А Петр, сияя от счастья, смотрел, как Павел укачивает его сына. Над люлькой отец пристроил маленькую красную клетку с птичкой, которая прыгала и весело чирикала.
Петр даже пеленки стирал сам.
Когда повивальная бабка обкладывала ребенка в присутствии Павла нагретой черепицей, он стоял будто онемев. И только локтем проверял теплоту черепицы.
И, словно предчувствуя, какое Петр получит известие о тесте, Павел не раз при этом нежно мурлыкал о том, что одни Исаковичи умирают, а другие рождаются И так будет продолжаться вечно.
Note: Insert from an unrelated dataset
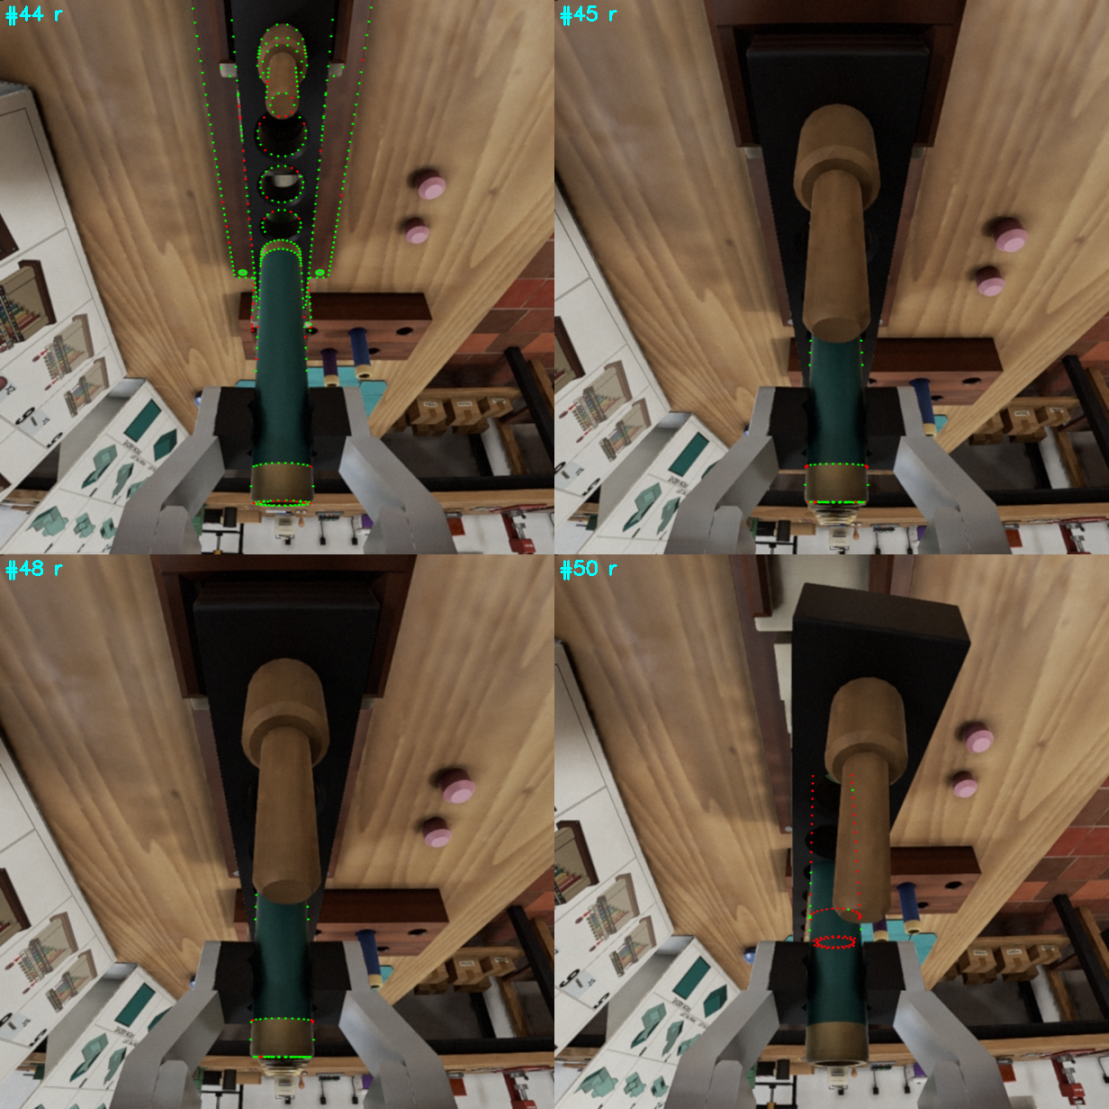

Возле этой колыбельки, когда ее выносили во двор, Павел разговаривал с Трифуном, вежливо, мирно и доброжелательно, будто они за всю жизнь не сказали друг другу худого слова.
Трифун смеялся.
— Шестеро их у меня было, знаю, как я их сделал, но вот, что из такого крохотного жалкого существа, которое любой ветер может унести, вырастает мужчина, что способен одним ударом шашки рассечь человека, это для меня непостижимое чудо! Кабы моя из Румы не спуталась с тем мальчишкой и не раззвонила об этом на весь Банат, я бы, пожалуй, позабыл прошлое, верни она мне шестерых детей. Кто знает, где мне, одинокому, придется сложить свои кости?
Варвара в тот день устала и прилегла.
Чувствовала она себя неважно.
Дождавшись ухода служанки, доложившей о нем, Павел вошел в комнату. Варвара лежала, прислонившись к изголовью кровати, у открытого окна, за которым цвела акация и рос шафран. Она расплела свою косу.
За ее головой в проеме окна виднелся Днепр, теперь такой спокойный, и остров Труханов с неподвижными, отражавшимися в воде тополями. У острова, где стояли паромы, деревья уже покрылись зеленью, но кой-какие были еще в цвету.
Справа высились стены Андреевского собора, строившегося по итальянскому проекту уже несколько лет, но еще не законченного. Нижние его окна поблескивали на солнце.
За стоящим на горе собором с золотыми куполами румянилось марево весеннего дня.
И хотя дом купца Жолобова с его узкими оконцами, деревянными ставнями, дощатыми верандами и конюшней на задах не отличался особой красотой, природа вокруг была так хороша, что Павел надолго сохранил в памяти этот погожий весенний день. И Варвару тоже.
Когда он вошел, она улыбалась.
Павел вспомнил, как заставал эту рыжекудрую, улыбающуюся красавицу, которая, по уверению мужа, сохраняла улыбку даже во сне, в Варадине, когда жена или Петр куда-нибудь уходили, а он случайно появлялся.